Black hole in CyberSpace
A while back, a mainstream media reporter asked me what the case meant to me.
“The ability to refer to something by linking to it is as fundamental to the Internet – to the newest media – as computers themselves”, I said among other things. “Without it, the net becomes a void — a black hole in CyberSpace.”
For millions of other Canadians the internet means freedom — freedom to communicate with each other, freedom to learn, freedom to share, freedom to explore, freedom to say what they want, when they want, without fear, I said.
And I truly believe that.
I’m a very ordinary person — a father with a wife and a daughter. And this is all about the rights of ordinary people.
Was I nervous at the hearing? Extremely. But I didn’t have a choice. I’ve been writing about freedom of speech for years and when Crookes demanded I take down a link to a link which linked to online posts which he claims defamed him, the only thing I could do was refuse.
And I’d do it again.
But having said that, I don’t believe my refusal amounts to anything special. It wasn’t a deliberate act of defiance initiated by me. The article in which the contested link featured was talking about freedom of speech. My refusal to remove the link sprang directly from my philosophy that information not only should be, but must be, freely shared.
But I should also make it clear I believe in freedom of speech within commonly agreed bounds of decency and morality.
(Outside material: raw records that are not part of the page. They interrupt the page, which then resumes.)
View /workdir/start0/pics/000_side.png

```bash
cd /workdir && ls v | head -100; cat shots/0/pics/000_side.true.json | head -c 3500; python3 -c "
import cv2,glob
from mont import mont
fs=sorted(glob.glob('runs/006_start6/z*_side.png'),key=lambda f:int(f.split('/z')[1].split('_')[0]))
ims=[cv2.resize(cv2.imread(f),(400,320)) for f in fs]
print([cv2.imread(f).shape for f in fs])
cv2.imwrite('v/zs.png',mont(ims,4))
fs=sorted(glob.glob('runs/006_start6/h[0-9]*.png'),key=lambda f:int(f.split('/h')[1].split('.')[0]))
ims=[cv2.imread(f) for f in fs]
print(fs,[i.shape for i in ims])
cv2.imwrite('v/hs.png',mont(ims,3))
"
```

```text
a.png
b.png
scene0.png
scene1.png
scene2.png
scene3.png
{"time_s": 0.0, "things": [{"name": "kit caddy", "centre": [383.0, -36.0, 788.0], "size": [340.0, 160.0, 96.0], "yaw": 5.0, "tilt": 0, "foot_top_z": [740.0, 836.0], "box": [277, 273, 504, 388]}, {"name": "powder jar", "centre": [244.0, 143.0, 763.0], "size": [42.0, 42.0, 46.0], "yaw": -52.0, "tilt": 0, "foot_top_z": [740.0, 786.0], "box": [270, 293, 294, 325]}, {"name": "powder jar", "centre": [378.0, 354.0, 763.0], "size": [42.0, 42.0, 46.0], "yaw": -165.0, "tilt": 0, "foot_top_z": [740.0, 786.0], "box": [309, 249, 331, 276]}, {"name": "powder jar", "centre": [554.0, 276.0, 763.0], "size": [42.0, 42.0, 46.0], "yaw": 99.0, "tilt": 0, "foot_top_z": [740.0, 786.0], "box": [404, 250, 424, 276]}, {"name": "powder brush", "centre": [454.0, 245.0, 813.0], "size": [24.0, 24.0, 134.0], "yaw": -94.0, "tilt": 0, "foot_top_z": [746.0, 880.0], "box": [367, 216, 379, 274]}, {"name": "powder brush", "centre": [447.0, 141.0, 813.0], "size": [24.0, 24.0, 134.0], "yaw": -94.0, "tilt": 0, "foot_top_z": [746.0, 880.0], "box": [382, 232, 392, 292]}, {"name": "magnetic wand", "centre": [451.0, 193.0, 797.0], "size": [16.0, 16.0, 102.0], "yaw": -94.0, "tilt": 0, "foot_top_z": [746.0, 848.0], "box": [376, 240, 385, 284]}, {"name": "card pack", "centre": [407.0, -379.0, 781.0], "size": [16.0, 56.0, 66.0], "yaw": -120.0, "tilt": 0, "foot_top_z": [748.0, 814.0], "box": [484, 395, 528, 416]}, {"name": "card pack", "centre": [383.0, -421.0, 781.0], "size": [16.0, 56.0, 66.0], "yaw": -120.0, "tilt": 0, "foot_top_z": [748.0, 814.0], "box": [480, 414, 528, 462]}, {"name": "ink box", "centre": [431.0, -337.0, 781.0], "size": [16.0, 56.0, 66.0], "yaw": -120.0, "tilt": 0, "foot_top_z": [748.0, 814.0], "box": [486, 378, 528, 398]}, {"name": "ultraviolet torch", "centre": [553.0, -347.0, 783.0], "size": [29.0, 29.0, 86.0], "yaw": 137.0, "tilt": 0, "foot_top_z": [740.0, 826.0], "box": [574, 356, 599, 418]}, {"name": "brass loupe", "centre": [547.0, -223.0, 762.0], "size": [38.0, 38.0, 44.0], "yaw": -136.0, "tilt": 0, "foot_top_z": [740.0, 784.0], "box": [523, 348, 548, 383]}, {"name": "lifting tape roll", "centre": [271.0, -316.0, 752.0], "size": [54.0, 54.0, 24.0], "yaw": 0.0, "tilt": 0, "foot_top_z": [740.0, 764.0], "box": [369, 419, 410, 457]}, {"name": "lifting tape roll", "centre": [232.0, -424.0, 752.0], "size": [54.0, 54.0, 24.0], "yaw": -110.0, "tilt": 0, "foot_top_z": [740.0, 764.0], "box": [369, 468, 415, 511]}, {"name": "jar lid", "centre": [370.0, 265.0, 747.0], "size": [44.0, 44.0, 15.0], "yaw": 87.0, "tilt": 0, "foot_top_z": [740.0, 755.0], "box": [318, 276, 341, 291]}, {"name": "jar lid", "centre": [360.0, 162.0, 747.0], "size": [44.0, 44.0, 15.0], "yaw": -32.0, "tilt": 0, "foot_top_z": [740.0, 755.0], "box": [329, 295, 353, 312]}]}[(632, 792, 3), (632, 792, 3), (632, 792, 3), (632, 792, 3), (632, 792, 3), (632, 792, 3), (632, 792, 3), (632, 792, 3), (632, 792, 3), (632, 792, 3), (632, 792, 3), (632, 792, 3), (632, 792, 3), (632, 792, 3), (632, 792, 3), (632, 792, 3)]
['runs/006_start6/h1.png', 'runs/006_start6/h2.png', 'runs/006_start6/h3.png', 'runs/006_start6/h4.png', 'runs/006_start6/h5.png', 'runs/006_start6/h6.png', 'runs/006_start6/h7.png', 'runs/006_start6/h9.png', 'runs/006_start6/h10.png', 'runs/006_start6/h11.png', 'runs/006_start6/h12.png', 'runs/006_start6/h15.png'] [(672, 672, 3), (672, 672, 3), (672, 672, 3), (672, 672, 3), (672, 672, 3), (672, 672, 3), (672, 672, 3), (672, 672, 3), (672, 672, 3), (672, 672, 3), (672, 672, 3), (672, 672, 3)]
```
Meanwhile, I just happened to be the one Crookes targeted for linking — and only linking — among a flood of other defamation cases he’d launched.
Freedom to link
On December 8, I was in a room with more than just a few lawyers, many (most?) of them, representing corporations such as Google, eBay and Yahoo, They were there because, to be blunt, a decision in Crookes’ favourWould have had a potentially disastrous affect on the vast commercial interests which depend on free linking.
However, also present will be people who care about freedom of speech for itself, such as the Canadian Internet Policy and Public Interest Clinic (CIPPIC), Canadian Civil Liberties Association, BC Civil Liberties Association.
Arguing directly against Crookes’ legal representatives on my behalf and, by default, for you as well, will be my lawyer, Dan Burnett, a brilliant media specialist. And he’ll be doing that without pay.
For me, it was an experience I would definitely rather not Have had, and it weighed on me.
Will online freedom of speech survive in Canada?
Now we know.
Hyperlinking to allegedly defamatory material can’t be construed as publishing it, the Supreme Court has ruled.
I’ll publish the decision in full tomorrow.